Lalu apabila ketiga langkah ini semua tidak berguna, maka masalahnya dikeluarkan dari lingkup suami istri lalu diangkat ke pengadilan, “Dan jika kamu khawatirkan ada persengketaan antara keduanya, maka kirimlah seorang juru damai dari keluarga laki-laki dan seorang lagi dari keluarga perempuan. Jika kedua orang hakam itu bermaksud mengadakan perbaikan, niscaya Allah memberi taufik kepada suami-istri itu.”. Pada kondisi seperti ini masing-masing dari keluarga istri dan suami turut andil melakukan upaya memecahkan pertikaian dan melakukan ishlah di antara mereka. Semua itu dilakukan demi utuhnya ikatan berumah tangga, terhindar dari segala sesuatu yang dapat mengancam keutuhan dan eksistensi keluarga. Yang demikian itu apabila “kedurhakaan” terjadi dari pihak istri.
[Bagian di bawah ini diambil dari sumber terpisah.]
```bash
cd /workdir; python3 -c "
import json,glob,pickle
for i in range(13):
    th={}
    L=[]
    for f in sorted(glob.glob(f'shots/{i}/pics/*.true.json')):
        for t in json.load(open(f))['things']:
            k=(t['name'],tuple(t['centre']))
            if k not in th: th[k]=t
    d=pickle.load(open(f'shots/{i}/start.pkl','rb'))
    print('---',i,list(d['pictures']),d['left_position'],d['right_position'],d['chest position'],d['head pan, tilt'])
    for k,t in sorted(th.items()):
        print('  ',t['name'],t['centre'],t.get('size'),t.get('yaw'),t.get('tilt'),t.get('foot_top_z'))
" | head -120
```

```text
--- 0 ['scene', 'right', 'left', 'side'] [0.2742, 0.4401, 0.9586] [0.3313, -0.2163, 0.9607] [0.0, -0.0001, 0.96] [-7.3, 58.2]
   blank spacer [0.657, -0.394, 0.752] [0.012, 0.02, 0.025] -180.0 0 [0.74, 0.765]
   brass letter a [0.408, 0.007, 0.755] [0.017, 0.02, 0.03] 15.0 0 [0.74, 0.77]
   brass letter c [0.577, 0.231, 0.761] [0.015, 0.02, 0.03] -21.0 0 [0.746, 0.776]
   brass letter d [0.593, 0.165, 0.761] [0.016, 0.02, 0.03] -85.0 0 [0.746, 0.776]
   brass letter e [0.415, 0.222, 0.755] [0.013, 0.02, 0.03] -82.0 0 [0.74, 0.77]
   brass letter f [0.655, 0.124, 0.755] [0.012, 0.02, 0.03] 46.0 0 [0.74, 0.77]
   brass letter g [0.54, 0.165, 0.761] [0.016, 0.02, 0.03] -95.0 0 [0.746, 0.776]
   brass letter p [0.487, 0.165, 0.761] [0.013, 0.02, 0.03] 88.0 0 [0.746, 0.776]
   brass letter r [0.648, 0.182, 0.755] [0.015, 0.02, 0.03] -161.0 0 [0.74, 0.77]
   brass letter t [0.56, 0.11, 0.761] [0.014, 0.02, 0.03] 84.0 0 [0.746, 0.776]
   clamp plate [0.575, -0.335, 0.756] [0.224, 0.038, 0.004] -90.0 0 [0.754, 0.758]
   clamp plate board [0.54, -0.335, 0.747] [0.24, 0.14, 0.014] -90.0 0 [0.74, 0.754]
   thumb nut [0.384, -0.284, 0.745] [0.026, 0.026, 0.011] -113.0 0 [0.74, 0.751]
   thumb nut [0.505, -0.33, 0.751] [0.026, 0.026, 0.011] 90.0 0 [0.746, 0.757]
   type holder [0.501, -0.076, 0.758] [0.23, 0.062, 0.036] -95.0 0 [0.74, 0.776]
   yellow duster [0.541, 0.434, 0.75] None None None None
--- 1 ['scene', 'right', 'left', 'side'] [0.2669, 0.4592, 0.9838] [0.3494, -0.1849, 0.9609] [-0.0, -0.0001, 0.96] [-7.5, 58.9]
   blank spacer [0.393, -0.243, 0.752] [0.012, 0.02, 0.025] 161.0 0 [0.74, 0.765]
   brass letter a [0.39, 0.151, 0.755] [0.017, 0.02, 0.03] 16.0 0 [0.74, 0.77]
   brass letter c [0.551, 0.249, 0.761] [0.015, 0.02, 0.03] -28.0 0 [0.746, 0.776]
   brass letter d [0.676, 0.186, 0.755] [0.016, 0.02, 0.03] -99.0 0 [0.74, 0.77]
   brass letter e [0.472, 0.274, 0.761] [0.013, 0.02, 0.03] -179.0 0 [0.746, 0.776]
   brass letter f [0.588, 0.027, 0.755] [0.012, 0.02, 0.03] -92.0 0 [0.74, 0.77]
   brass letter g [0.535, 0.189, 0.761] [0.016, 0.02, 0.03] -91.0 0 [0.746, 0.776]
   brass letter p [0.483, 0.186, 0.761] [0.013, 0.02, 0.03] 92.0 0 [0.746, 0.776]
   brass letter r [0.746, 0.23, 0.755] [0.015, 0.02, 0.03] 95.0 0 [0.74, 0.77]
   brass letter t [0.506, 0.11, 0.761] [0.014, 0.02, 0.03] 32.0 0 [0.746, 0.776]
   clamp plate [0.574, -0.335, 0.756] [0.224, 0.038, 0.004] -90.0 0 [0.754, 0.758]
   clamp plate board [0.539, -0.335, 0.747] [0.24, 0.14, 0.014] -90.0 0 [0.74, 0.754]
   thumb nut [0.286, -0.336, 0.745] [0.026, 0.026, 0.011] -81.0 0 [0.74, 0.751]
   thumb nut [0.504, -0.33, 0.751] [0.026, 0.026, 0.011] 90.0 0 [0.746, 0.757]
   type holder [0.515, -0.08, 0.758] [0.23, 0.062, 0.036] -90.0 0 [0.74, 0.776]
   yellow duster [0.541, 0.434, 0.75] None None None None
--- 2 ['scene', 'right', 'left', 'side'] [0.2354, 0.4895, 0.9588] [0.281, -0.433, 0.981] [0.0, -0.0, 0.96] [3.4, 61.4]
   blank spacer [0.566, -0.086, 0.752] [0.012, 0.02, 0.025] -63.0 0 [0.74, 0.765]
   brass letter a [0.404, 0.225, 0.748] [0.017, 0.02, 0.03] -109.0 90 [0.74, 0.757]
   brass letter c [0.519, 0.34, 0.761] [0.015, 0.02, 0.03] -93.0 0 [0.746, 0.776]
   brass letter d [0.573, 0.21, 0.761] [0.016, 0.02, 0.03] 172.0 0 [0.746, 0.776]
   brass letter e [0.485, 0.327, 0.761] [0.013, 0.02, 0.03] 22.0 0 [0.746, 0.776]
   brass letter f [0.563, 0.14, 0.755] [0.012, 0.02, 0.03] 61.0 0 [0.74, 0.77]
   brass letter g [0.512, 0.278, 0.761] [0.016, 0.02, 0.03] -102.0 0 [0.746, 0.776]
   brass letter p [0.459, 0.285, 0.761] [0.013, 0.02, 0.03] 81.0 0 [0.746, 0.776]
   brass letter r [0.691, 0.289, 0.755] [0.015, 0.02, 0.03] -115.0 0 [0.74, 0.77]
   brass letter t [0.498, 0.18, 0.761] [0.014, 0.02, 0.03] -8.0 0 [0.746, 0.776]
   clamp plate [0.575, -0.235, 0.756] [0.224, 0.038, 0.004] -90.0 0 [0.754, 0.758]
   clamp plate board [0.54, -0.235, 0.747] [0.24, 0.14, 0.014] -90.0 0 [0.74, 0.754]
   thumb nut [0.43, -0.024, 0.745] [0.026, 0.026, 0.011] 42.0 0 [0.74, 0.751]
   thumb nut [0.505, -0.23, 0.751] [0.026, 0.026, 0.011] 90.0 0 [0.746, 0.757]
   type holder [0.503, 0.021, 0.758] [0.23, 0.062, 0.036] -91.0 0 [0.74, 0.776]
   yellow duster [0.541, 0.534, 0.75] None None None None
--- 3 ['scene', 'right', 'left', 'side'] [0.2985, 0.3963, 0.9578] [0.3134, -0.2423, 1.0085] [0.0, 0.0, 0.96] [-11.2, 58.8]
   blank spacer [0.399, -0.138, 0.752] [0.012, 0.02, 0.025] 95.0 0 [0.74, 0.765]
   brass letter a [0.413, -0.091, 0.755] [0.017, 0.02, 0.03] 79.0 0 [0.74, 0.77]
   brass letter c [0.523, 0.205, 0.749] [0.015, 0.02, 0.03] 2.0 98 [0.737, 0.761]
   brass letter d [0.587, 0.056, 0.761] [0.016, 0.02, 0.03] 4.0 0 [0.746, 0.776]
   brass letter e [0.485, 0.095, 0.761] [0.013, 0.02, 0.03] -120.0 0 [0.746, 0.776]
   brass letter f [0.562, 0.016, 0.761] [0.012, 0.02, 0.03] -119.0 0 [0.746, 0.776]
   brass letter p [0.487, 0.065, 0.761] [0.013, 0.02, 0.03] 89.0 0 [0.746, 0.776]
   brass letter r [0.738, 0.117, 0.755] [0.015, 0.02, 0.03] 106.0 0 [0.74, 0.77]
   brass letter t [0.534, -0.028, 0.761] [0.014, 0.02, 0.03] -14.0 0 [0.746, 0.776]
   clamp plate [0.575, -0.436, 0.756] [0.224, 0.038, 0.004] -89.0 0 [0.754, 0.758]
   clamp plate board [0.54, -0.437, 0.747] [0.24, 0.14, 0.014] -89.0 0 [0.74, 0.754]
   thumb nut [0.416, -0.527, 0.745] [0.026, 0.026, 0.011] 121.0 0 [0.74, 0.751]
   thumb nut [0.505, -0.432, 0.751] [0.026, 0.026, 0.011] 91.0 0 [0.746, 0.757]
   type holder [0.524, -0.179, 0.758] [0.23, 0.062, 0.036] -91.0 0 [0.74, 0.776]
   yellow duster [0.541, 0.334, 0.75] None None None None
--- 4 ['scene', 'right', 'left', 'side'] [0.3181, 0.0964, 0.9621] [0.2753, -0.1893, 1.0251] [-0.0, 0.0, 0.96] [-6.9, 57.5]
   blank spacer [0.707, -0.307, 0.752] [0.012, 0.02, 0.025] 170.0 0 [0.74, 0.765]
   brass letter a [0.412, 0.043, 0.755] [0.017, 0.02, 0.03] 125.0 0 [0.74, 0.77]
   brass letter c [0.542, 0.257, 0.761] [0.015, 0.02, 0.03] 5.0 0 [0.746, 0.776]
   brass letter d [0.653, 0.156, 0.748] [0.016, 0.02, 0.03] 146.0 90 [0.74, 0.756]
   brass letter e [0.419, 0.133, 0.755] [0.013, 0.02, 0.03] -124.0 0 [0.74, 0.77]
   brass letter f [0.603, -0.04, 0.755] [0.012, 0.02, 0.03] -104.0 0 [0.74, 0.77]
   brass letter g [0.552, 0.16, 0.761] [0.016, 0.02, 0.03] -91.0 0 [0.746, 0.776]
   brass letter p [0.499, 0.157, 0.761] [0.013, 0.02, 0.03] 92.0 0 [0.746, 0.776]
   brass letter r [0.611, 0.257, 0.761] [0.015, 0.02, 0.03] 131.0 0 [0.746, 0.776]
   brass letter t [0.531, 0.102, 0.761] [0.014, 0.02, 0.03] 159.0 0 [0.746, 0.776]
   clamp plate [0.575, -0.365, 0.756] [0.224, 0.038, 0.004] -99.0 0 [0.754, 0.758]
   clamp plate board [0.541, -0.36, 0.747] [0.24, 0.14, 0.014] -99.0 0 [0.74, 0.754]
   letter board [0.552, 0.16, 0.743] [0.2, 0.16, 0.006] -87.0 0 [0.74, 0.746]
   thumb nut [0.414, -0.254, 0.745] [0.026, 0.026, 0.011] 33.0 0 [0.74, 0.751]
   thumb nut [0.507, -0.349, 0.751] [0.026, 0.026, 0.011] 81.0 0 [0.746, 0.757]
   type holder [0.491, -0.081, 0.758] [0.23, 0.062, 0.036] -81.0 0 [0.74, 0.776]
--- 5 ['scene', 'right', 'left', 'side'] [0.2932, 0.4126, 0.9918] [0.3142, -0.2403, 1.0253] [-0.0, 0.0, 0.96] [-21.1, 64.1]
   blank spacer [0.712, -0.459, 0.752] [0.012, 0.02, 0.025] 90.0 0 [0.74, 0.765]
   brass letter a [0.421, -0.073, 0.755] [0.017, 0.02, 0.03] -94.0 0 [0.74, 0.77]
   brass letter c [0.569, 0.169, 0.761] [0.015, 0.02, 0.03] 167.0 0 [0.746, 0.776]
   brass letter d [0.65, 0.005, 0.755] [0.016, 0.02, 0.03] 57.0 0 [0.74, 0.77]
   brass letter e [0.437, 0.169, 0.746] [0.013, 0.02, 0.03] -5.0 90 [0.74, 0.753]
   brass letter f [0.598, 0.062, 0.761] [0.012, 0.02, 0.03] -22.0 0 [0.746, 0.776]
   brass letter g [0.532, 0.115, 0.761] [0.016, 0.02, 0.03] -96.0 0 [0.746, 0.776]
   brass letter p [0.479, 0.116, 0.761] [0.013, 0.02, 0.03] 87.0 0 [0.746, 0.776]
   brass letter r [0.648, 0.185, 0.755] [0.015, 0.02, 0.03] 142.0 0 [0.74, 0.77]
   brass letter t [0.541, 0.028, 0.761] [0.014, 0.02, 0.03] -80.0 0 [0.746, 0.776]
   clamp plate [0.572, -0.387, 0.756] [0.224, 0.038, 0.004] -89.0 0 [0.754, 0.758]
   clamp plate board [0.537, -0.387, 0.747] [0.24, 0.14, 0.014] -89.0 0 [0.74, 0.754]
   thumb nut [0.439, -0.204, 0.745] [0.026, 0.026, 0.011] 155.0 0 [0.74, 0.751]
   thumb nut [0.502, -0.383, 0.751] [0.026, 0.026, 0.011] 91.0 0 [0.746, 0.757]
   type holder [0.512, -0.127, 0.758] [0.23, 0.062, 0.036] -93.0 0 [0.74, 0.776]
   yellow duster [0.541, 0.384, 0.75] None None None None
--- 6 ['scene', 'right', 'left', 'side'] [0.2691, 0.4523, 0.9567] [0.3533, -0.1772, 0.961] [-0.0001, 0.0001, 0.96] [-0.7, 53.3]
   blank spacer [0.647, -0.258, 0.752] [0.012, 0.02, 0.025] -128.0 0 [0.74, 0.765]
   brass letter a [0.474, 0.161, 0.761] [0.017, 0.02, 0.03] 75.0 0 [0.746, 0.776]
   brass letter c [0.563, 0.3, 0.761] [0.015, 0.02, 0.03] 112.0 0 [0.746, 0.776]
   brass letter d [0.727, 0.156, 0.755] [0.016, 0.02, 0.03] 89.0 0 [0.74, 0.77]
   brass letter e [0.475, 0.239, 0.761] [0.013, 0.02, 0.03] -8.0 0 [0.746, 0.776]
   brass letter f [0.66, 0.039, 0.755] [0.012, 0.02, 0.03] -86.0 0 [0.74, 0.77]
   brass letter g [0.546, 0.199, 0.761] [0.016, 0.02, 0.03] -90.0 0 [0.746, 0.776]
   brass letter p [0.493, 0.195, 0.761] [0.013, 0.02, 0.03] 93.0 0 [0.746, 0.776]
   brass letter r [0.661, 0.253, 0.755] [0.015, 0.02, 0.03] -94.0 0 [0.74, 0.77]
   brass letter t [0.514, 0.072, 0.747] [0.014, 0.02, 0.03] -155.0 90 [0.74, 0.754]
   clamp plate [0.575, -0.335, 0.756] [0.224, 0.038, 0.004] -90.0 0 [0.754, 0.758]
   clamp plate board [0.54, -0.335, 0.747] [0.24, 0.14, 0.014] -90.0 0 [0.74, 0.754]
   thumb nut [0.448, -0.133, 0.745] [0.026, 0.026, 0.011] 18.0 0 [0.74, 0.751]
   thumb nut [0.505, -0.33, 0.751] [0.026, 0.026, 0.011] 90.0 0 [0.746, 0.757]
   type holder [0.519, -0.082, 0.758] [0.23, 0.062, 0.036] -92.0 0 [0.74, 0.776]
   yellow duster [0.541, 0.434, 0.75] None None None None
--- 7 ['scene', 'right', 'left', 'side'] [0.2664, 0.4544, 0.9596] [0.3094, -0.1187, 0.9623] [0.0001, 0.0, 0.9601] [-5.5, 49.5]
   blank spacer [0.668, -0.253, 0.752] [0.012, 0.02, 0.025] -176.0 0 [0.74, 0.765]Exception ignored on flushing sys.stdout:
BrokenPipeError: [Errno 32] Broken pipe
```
Adapun jika kedurhakaan itu terjadi dari pihak suami, seperti secara sengaja dia melecehkan istrinya tanpa alasan, maka istri hendaknya berupaya melakukan ishlah dengan suaminya, seperti dengan cara mengkompromikan sebagian apa yang telah menjadi haknya, seperti memberikan sebagian mahar, membiarkannya tidak tidur bersamanya untuk beberapa hari atau mengkompromikan masalah nafkah agar sang istri tetap berada di bahwah naungan suami, atau sang istri menyerahkan semua hak-haknya agar suami mau menceraikannya, sebagaimana hal itu difirmankan oleh Allah Subhaanahu Wata’ala, “Maka tidak berdosa bagi keduanya tentang bayaran yang diberikan oleh istri untuk menebus dirinya.” (Al-Baqarah: 229). Maka jika hal itu terjadi sesuai dengan kerelaan istri, maka pembayaran itu halal bagi suami.

Namun suami tidak boleh mempersulit istri dengan maksud agar istri secara terpaksa akan melakukan penebusan diri dengan harta yang ia miliki. Allah Subhaanahu Wata’ala berfirman,

وَلَا تَعْضُلُوهُنَّ لِتَذْهَبُوا بِبَعْضِ مَا آتَيْتُمُوهُنَّ

“Dan janganlah kamu menyusahkan mereka (istri) karena hendak mengambil kembali sebagian dari apa yang telah kamu berikan kepadanya.” (An-Nisa’: 19).

Kecuali kalau istri melakukan tindak kriminal zina (perselingkuhan), maka dalam kondisi seperti ini suami boleh melakukan tekanan kepada istri agar ia membayar tebusan dirinya. Dan suami berhak untuk melakukan tekanan terhadap istrinya sebagai imbalan atas pengkhianatannya, sehingga istri rela mengembalikan mahar yang pernah ia terima dari suami. Dan di saat tidak mungkin lagi dilakukan perdamaian antara suami-istri, maka tidak ada pilihan lain selain memisah istri dengan cara yang baik, sebagaimana firman Allah,

فَإِمْسَاكٌ بِمَعْرُوفٍ أَوْ تَسْرِيحٌ بِإِحْسَانٍ

“Boleh rujuk dengan cara yang baik atau menceraikan dengan cara yang baik pula.” (Al-Baqarah: 229).